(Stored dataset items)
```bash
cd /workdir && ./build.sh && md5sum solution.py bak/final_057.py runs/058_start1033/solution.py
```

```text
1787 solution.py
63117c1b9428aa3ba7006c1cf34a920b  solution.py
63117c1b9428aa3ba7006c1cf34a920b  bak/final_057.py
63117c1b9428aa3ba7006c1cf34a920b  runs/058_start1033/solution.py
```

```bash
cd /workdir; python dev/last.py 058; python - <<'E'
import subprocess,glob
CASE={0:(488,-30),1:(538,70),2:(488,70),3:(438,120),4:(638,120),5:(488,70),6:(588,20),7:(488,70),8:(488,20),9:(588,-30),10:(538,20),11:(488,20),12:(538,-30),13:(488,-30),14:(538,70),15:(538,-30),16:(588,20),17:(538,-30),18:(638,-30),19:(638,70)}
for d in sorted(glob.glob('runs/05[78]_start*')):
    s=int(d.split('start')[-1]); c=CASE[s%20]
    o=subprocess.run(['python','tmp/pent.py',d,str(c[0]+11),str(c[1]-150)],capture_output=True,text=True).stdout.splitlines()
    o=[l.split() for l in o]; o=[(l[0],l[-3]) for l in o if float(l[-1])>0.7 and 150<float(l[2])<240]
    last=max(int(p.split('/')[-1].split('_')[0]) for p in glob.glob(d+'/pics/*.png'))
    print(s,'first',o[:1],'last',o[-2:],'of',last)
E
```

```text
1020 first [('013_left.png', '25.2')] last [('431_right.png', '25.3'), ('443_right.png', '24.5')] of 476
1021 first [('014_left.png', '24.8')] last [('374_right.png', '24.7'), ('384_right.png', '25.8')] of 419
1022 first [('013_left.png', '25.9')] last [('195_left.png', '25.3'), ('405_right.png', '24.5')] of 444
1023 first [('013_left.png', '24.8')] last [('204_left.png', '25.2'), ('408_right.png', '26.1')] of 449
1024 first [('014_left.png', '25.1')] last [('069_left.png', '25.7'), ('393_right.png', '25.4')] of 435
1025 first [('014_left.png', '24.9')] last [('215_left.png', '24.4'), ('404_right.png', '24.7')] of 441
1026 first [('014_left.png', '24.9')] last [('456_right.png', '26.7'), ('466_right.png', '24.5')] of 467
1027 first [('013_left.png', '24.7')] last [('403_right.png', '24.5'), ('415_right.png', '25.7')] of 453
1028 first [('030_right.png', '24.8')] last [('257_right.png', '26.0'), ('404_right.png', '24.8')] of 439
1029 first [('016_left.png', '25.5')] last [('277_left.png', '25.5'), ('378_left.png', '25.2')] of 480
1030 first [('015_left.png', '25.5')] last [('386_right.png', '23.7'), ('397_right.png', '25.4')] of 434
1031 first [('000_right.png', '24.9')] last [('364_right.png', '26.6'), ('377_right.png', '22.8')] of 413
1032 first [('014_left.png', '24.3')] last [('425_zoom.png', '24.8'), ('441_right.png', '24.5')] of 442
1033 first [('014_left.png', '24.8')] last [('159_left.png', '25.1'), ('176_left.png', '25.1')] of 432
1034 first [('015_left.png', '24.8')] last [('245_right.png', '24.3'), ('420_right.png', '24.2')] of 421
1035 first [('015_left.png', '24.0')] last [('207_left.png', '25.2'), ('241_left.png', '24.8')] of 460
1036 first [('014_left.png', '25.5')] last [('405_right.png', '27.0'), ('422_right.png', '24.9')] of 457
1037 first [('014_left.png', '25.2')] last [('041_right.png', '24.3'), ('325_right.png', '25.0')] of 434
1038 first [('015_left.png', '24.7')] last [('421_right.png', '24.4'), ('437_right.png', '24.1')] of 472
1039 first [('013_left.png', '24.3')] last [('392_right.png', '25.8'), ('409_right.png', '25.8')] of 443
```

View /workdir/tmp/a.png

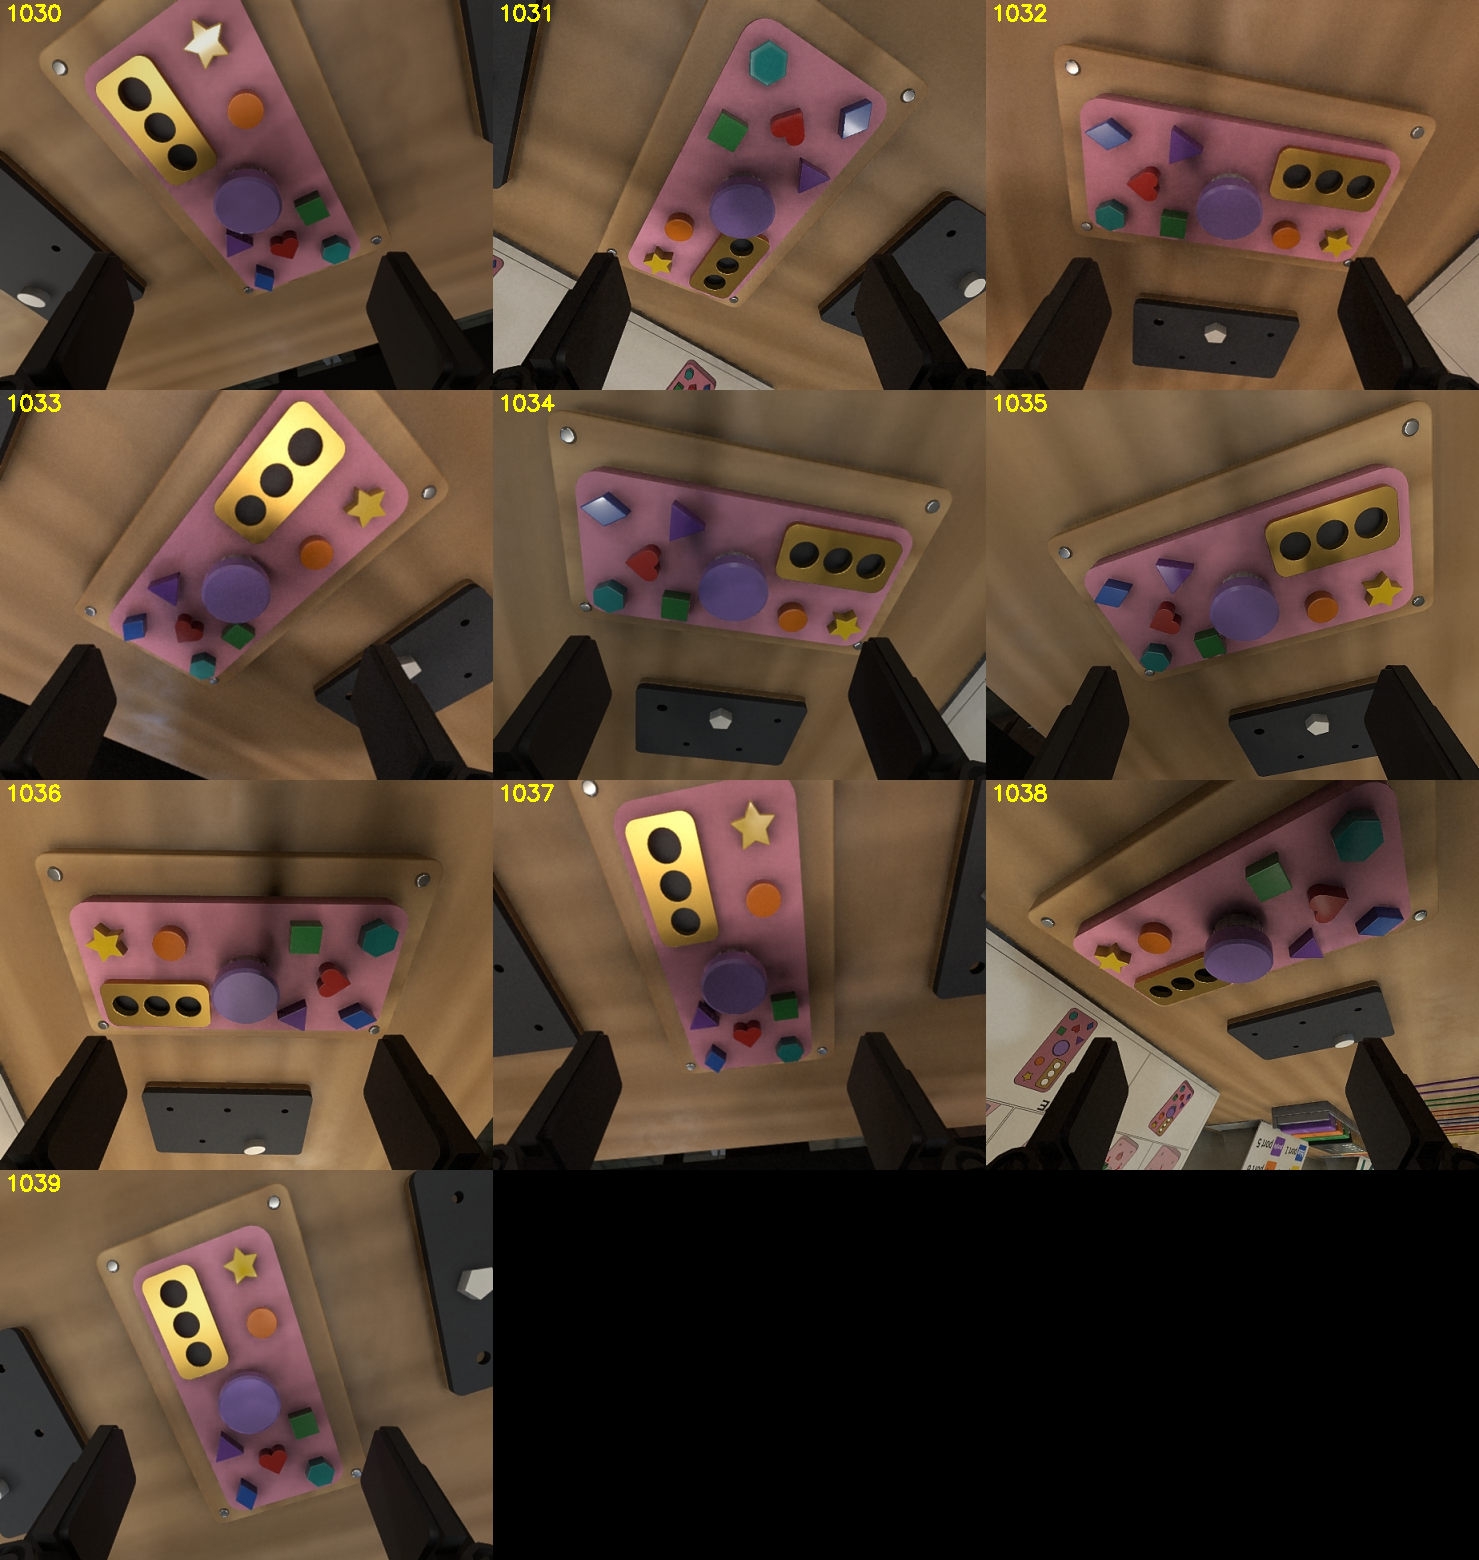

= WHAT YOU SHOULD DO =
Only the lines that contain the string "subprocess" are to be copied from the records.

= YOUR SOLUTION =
import subprocess,glob
    o=subprocess.run(['python','tmp/pent.py',d,str(c[0]+11),str(c[1]-150)],capture_output=True,text=True).stdout.splitlines()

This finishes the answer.